Actually, it was right around 2010, 2011 when Jesse and I first met, introduced by Jeff Moad who was my old boss and was an investor in my startup. Jesse and I kind of hit it off straight away. I spent a bunch of time getting to know Peter and ended up joining them in the beginning of 2015. Now have been with TCG for about six years.

Jacob: I’m curious about the structure of TCG and The Chernin Group overall. Jesse, you and Peter founded the firm in 2010. You’ve made investments in media and technology companies. There’s also Chernin Entertainment, which is a production company, and then there’s the fund that you closed back in November 2019. Can you explain how these various entities are all related to each other?

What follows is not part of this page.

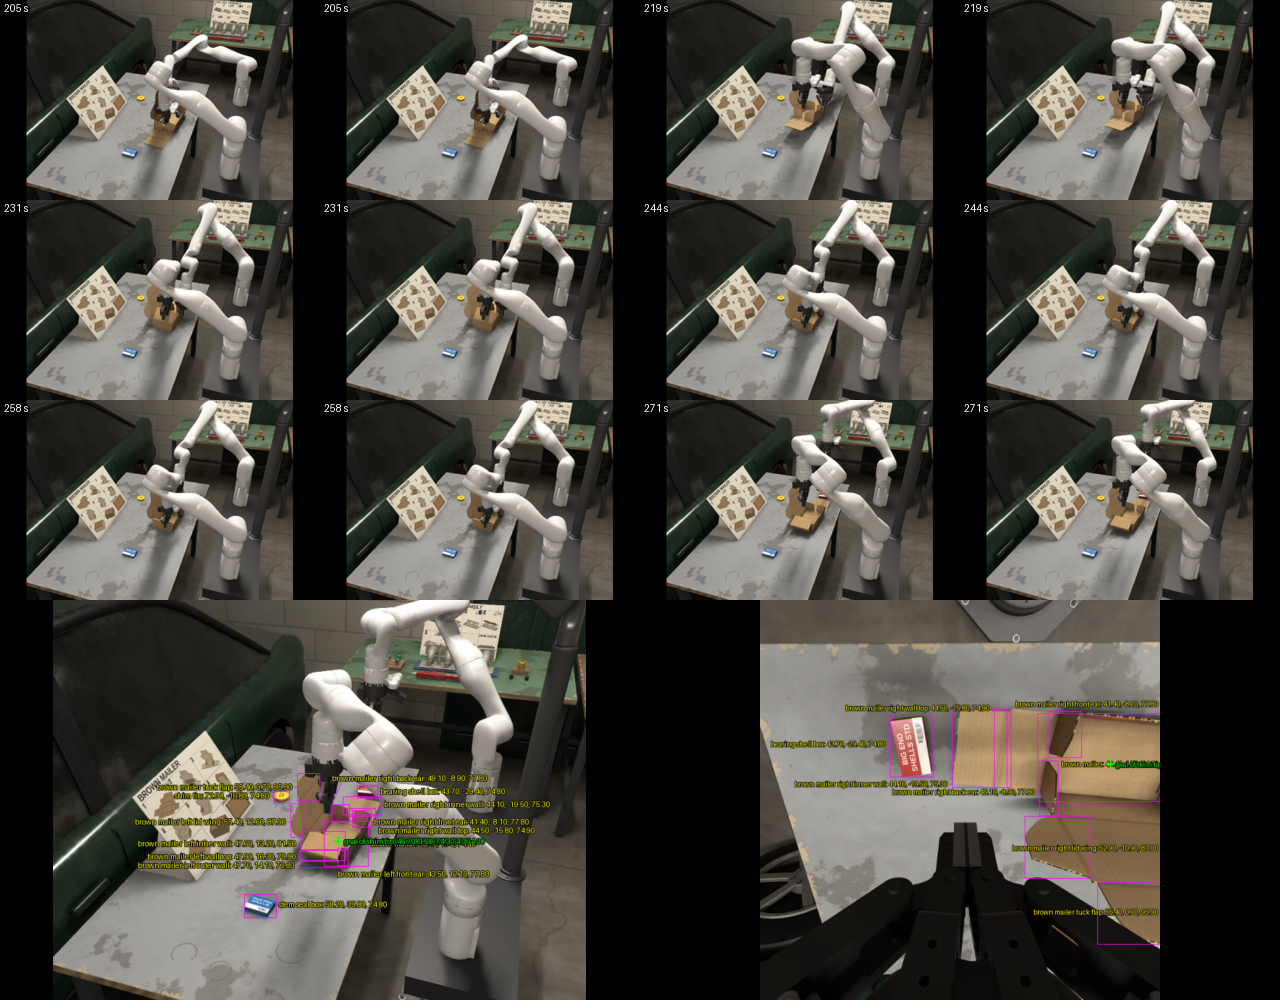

Jesse: Well, A, we don’t have enough time to go through that, and B, it’ll be incredibly boring for your listeners, and so I’ll try to simplify it. We have two things. We have an investment business, and separately, there’s a film and television production business that Peter owns a significant majority of. Mike and I have effectively spent all of our time on the investment business. We’re just finishing our second fund and we’re about to raise our third fund. For simplicity purposes, I would assume, Chernin Entertainment makes movies and TV shows, and the Chernin Group is our investment vehicle. Beyond that, it’ll get super boring.

Jacob: Fair enough. Mike, you mentioned that you co-founded and were CEO of Citizen Sports before getting acquired by Yahoo, and then you became SVP of the product homepage and global media. Obviously, that comes with a lot of operating experience and really building these businesses up. Now, as you are operating from an investor perspective, how do you take that experience that you have and help the various portfolio companies succeed without going too far to step on their toes? It must be a fine line.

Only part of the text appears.